J:对于缺失的童年不会感到可惜,我认为,我所谓单纯的那部分反而被保护的特别好,比如容易相信别人、没有防备、不说谎。可能小时候的迅速成长成为了一个壳,可以把自己很好的保护在里面。慢慢地成长反而会消磨掉人性中单纯的东西,使人一点一点被磨损。我认为童年玩乐的记忆不是很重要,天性上的东西留存了多少反而会持续影响你的一生。


| “特别想生一个孩子,掌握奉献、无条件爱别人的能力。

J:我看到很多没有孩子的女人,到了比较大的年岁,就会变得很刻薄、有怨气,不太宽厚。有人认为生了孩子世界会变狭窄,但对于我妈妈来说,生孩子就让她学会了如何无条件地爱别人,她的生活也被扩宽了一点,可能我生孩子也是为了成就自己,可以让我学会奉献、无条件地爱别人,这是我非常想掌握的一种能力。我之前害怕被幸福的生活收服,我希望有痛苦的概念,因为最近一两年我在写作上更坚定了,所以我认为自己应该不会被这件事影响太多。



▲采访过程中的方舟


| “作为作家和人的两种状态在体内不断切换,只要真诚、诚恳地生活,就不会有坏的事情和错的性格。

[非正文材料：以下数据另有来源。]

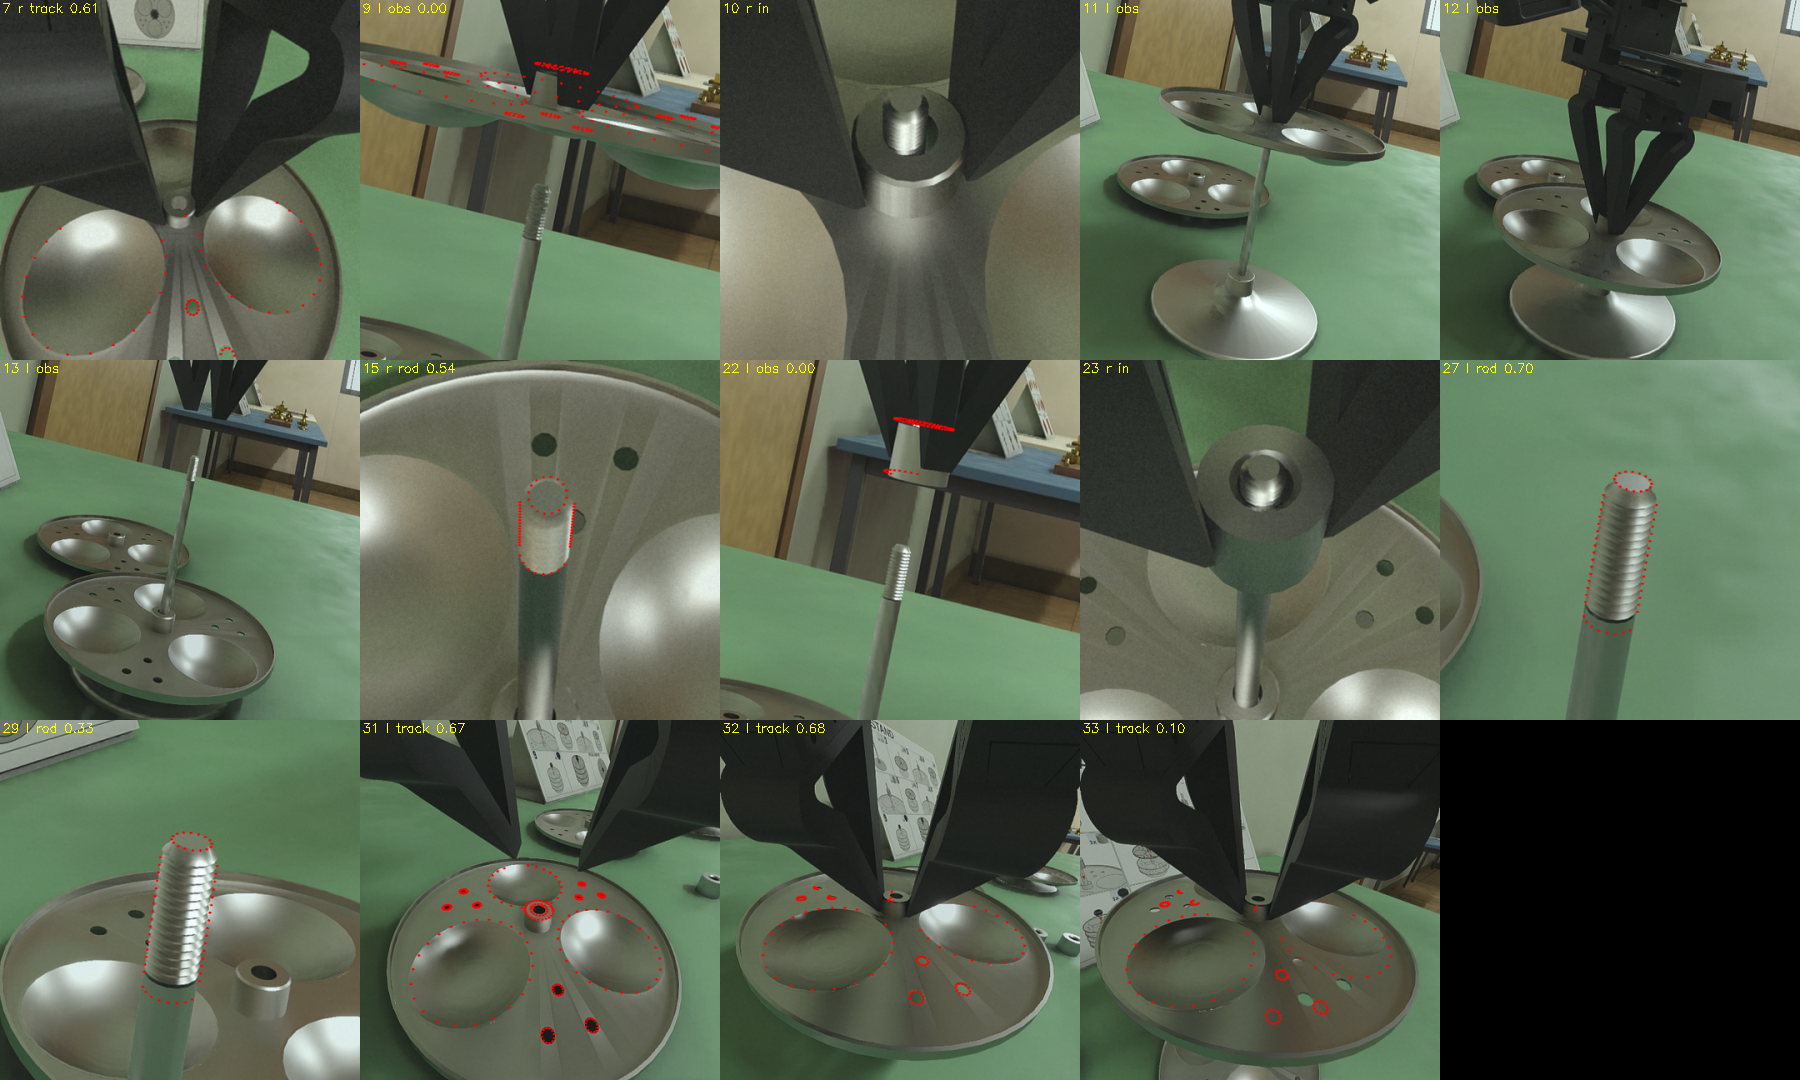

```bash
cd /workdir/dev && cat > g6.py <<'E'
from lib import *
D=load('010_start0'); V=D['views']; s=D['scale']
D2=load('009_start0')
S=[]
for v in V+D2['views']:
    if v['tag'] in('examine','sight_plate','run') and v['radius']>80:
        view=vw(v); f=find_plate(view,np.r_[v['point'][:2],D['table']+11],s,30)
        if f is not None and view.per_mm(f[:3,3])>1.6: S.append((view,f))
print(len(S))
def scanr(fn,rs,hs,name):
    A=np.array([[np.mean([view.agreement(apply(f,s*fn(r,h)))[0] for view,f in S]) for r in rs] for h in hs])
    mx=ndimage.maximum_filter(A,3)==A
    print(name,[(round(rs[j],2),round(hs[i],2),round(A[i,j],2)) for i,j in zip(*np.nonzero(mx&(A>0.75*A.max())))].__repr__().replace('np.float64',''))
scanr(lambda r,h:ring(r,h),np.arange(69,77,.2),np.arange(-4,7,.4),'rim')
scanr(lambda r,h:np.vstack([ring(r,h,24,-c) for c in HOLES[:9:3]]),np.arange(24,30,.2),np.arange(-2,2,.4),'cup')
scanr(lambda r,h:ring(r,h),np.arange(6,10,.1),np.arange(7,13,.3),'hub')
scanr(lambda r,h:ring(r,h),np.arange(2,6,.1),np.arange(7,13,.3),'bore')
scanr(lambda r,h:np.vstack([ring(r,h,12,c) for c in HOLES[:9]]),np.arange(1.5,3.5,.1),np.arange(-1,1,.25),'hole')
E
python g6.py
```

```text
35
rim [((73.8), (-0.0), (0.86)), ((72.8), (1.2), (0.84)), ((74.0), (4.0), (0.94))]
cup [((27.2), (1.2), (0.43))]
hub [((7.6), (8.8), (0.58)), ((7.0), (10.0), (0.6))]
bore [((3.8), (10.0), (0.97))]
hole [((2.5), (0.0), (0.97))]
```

J:16年基本上都在玩,写作上面我算是停了一停,一直在生活,我感觉我成熟了。在日本我算是比较孤独的状态,这也培养了我的感知能力,比如我对艺术的领悟能力和审美能力变强了。同时我也变得更纯真了,能够更自如地切换到相对纯真的状态,在和他人的交往中也变得更亲和、自然。可能16年的我更多是作为人的那一面占上风,作为作家的那一面休息了,整个人变得更松弛一些,但这两种状态在体内不断切换,将来还会变,只要你真诚和诚恳地生活,就不会有什么坏的事情和错的性格。